17 avril 2021

Le Lézard des ruines, témoin actuel de l’évolution des espèces

Les Lézard des ruines (Podarcis siculus Rafinesque-Schmaltz, 1810) présente une forte variabilité et un extrêmement grand nombre de sous-espèces et est un témoin contemporain de l’Evolution. En effet on a pu voir apparaître des nouvelles sous-espèces en l’espace de 40 génération, soit un demi-siècle, par exemple sur certaines îles de la Côte Dalmate. Il peut s’hybrider avec Podarcis tiliguerta.

En 1971 dix spécimens de Lézard des ruines furent introduits sur une île Croate. Dans les années 1990 les scientifiques contatèrent que les populations étaient devenues significativement différentes de celles de l’île voisine. Il s’agit d’une adaptation à un changement de mode alimentaire conduisant à une modification morphologique notamment de la tête des Lézards.

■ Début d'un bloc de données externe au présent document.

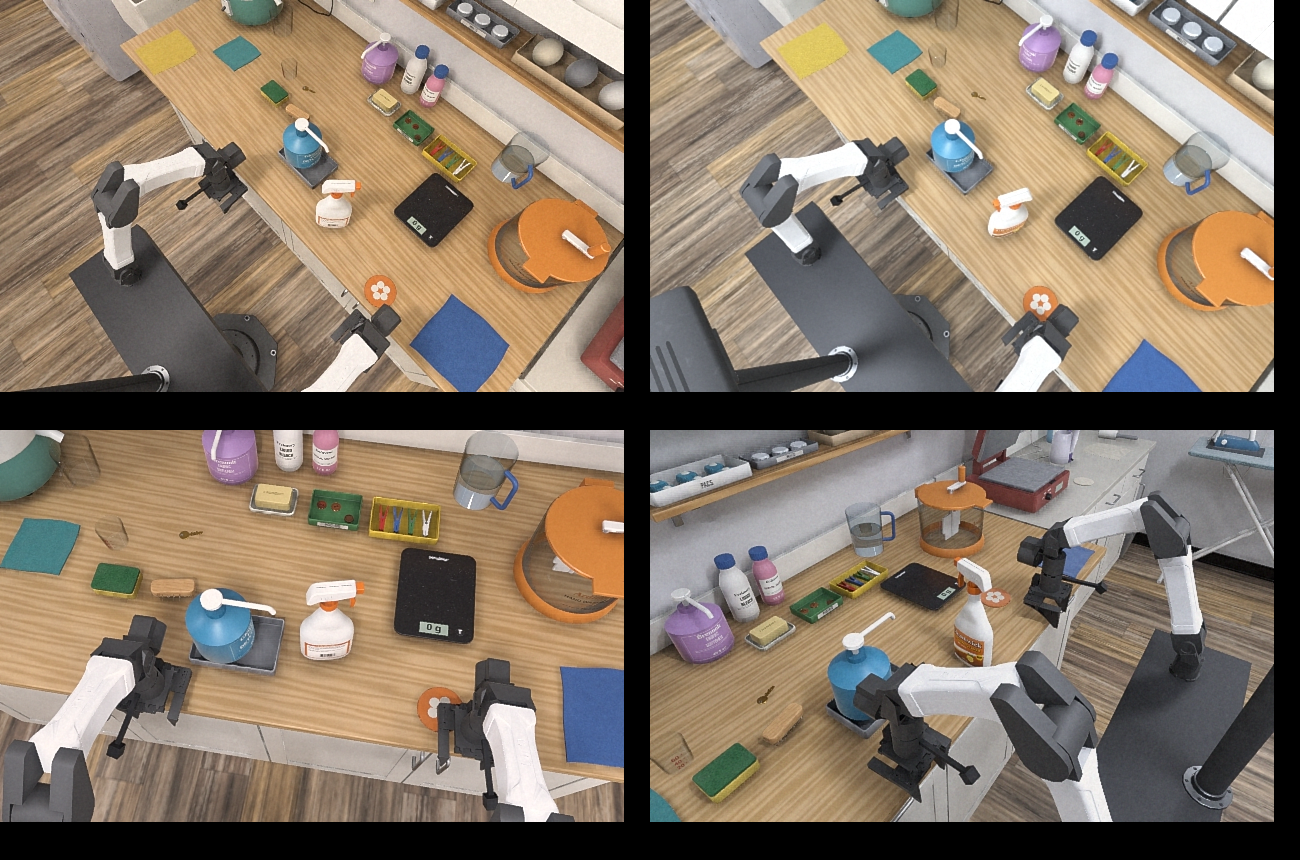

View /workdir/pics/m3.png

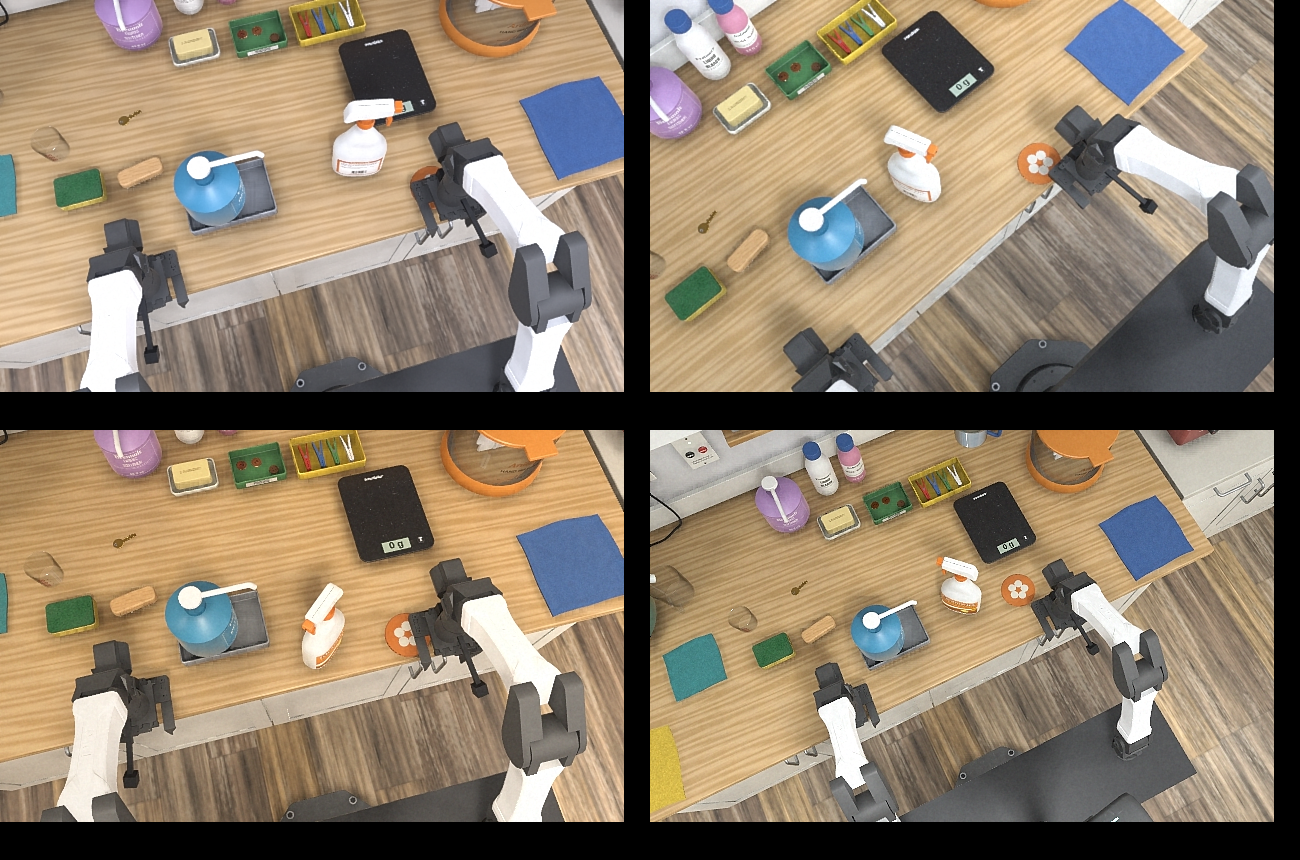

Il s’agit du Lézard le plus abondant dans le sud de l’Italie. Cette espèce se trouve en Provence, Corse (subsp. campestris (de Betta, 1857)), Suisse, Italie, Dalmatie, Albanie, Grèce. Introduite localement dans le nord de l’Afrique, en Espagne, en Turquie (introduite ?) et à Chypre ainsi qu’en Angleterre ; de même localement aux Etats Unis (Kansas, New York, Connecticut, Pennsylvanie, Californie, Missouri). Elle vit dans les forêts, les zones buissonnantes, les maquis méditerranéens, les prairies, les zones rocheuses, le littoral sableux ou rocheux, les cultures ou les jardins. Ses habitats sont en conséquence diversifiés, l’espèce montant jusqu’à 800 (2200) m d’altitude. La ponte est déposée au début de l’été (juillet notamment).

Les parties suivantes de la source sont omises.